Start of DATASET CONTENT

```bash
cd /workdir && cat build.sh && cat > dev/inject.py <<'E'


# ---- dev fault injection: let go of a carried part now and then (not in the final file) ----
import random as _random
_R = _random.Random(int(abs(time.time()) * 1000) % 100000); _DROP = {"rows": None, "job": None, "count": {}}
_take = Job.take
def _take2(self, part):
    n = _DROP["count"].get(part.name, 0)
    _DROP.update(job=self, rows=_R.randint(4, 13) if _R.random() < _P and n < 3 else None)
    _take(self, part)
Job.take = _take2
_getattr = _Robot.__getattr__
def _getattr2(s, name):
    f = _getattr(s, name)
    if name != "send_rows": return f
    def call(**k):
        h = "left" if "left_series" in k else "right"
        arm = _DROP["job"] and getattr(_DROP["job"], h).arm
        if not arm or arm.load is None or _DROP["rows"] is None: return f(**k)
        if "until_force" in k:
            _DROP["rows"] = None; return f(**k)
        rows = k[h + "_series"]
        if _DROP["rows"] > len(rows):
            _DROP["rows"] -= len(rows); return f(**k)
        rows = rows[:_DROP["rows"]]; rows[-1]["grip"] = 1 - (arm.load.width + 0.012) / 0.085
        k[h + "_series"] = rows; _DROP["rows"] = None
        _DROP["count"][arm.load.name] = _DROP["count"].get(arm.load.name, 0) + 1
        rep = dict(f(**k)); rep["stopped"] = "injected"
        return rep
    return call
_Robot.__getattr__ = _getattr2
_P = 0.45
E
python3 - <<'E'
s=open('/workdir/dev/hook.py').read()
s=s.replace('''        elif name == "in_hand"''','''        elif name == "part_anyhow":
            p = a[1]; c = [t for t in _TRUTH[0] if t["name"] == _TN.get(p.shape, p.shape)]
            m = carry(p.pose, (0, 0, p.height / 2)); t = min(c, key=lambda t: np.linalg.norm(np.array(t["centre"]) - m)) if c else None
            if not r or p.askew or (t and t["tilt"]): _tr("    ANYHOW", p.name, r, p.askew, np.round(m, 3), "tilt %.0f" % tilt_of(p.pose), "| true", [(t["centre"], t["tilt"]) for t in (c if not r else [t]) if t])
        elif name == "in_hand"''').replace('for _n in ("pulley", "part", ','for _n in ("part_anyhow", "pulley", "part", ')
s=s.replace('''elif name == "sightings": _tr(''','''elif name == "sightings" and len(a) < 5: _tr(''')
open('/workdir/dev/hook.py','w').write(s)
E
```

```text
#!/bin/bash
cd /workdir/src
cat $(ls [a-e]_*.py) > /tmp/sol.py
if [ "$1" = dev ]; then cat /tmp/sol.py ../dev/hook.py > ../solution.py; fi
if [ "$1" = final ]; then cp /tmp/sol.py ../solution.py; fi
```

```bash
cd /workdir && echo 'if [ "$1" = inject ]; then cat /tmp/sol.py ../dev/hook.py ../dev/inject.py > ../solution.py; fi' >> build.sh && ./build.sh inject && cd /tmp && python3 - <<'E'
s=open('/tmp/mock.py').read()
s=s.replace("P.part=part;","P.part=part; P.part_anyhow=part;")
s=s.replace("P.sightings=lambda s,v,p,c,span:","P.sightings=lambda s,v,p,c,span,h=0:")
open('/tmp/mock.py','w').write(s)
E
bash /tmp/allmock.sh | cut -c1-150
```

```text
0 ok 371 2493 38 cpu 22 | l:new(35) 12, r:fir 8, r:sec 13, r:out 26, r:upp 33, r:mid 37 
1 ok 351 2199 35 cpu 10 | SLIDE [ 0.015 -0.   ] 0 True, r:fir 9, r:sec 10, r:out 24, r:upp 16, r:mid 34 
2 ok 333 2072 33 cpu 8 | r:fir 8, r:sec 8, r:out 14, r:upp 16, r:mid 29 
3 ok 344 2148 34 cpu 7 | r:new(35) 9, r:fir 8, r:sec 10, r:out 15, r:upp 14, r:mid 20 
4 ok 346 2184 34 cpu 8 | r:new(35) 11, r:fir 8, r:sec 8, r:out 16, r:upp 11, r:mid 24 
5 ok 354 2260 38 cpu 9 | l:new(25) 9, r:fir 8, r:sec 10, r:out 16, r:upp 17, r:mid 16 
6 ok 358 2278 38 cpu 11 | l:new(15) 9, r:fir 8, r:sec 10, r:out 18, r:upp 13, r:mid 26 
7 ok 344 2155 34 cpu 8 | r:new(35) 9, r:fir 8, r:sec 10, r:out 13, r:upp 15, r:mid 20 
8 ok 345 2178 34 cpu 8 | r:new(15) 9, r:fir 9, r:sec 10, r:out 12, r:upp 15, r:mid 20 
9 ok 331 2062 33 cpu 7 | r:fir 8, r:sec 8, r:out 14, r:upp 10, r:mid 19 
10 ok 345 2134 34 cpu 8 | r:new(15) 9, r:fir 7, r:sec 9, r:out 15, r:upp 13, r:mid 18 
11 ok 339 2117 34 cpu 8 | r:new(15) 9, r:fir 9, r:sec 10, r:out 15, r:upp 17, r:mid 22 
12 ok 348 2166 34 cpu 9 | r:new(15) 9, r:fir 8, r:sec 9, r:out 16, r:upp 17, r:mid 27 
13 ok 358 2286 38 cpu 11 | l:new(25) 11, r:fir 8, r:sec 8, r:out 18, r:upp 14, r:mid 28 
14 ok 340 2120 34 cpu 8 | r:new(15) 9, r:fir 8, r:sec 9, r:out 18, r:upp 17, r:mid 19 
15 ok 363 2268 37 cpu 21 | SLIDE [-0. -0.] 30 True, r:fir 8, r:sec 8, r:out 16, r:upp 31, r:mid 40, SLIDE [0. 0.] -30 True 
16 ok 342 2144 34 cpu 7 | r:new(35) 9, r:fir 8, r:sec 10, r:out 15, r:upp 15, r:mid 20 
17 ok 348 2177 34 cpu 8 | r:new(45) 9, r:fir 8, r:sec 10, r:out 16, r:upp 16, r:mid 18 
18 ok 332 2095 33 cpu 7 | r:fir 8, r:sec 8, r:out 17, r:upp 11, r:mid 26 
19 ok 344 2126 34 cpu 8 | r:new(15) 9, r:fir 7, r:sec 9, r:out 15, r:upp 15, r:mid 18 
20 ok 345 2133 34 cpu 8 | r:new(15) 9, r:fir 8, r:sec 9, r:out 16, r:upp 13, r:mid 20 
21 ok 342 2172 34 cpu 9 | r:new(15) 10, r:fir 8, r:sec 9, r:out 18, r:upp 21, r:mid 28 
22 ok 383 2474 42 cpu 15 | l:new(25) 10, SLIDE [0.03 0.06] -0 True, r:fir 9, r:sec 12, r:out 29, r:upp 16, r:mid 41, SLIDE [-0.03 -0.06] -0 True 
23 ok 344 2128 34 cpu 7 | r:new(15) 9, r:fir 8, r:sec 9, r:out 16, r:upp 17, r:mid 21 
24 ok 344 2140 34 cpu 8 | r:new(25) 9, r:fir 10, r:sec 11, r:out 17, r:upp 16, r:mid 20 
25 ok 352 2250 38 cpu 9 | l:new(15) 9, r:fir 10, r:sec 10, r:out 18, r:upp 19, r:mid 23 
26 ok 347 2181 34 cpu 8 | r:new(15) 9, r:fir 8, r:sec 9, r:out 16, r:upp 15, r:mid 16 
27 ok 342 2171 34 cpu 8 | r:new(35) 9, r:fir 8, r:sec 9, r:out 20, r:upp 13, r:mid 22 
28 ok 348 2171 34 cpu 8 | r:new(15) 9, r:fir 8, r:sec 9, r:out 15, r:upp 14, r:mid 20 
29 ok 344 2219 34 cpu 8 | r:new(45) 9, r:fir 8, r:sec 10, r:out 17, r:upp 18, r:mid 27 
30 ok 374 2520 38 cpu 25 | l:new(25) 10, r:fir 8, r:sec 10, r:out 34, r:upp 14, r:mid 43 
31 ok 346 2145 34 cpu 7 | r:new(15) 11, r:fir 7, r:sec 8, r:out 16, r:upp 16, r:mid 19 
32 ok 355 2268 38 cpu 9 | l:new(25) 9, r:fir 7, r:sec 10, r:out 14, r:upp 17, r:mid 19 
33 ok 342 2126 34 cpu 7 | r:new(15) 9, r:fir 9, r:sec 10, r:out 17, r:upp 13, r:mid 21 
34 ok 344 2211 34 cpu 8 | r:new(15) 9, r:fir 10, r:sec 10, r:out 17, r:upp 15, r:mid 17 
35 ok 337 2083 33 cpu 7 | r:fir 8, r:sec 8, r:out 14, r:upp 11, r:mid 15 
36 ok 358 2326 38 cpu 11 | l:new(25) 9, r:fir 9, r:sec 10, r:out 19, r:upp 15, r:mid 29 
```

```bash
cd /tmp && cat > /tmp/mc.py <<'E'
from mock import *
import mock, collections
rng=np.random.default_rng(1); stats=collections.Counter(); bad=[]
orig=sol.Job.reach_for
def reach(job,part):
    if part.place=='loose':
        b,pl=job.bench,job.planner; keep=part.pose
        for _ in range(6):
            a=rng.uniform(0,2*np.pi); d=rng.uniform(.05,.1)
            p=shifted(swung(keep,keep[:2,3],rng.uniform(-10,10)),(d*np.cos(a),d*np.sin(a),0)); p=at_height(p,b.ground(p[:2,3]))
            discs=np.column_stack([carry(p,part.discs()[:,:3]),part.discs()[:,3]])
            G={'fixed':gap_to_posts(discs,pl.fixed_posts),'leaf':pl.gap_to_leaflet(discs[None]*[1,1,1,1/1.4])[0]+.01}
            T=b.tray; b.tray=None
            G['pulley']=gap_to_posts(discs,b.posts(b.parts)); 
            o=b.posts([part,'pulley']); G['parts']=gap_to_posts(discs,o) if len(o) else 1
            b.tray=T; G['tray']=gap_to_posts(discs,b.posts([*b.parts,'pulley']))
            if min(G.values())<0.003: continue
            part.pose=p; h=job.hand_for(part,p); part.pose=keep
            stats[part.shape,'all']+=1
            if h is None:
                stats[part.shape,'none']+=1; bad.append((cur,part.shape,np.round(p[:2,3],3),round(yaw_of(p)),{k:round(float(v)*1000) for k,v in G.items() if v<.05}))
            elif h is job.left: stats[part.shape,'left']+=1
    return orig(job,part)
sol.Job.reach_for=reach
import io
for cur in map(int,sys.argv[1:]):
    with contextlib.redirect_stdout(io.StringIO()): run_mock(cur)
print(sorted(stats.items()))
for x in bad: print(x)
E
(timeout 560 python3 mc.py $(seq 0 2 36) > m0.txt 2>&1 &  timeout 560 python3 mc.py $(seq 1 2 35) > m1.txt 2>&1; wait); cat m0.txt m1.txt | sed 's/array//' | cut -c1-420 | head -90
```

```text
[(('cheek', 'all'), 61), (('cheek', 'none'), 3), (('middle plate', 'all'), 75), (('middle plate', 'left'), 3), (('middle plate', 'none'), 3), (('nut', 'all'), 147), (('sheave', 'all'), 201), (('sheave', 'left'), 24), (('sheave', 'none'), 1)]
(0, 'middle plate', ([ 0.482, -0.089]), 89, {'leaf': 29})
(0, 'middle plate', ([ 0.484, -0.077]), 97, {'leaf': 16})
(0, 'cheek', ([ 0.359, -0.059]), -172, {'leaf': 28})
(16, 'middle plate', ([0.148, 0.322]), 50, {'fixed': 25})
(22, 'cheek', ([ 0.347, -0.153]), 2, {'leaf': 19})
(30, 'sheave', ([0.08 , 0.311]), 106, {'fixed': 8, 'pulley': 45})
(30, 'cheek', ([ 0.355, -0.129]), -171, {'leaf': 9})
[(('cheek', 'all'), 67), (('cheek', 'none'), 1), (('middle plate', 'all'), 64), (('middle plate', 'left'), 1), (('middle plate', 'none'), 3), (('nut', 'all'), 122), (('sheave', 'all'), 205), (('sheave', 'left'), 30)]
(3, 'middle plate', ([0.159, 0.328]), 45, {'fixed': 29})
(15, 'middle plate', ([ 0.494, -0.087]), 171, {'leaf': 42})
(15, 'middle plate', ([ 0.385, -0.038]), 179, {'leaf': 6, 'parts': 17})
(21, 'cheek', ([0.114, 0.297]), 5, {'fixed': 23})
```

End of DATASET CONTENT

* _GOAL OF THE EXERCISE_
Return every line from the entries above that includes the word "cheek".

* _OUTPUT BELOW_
[(('cheek', 'all'), 61), (('cheek', 'none'), 3), (('middle plate', 'all'), 75), (('middle plate', 'left'), 3), (('middle plate', 'none'), 3), (('nut', 'all'), 147), (('sheave', 'all'), 201), (('sheave', 'left'), 24), (('sheave', 'none'), 1)]
(0, 'cheek', ([ 0.359, -0.059]), -172, {'leaf': 28})
(22, 'cheek', ([ 0.347, -0.153]), 2, {'leaf': 19})
(30, 'cheek', ([ 0.355, -0.129]), -171, {'leaf': 9})
[(('cheek', 'all'), 67), (('cheek', 'none'), 1), (('middle plate', 'all'), 64), (('middle plate', 'left'), 1), (('middle plate', 'none'), 3), (('nut', 'all'), 122), (('sheave', 'all'), 205), (('sheave', 'left'), 30)]
(21, 'cheek', ([0.114, 0.297]), 5, {'fixed': 23})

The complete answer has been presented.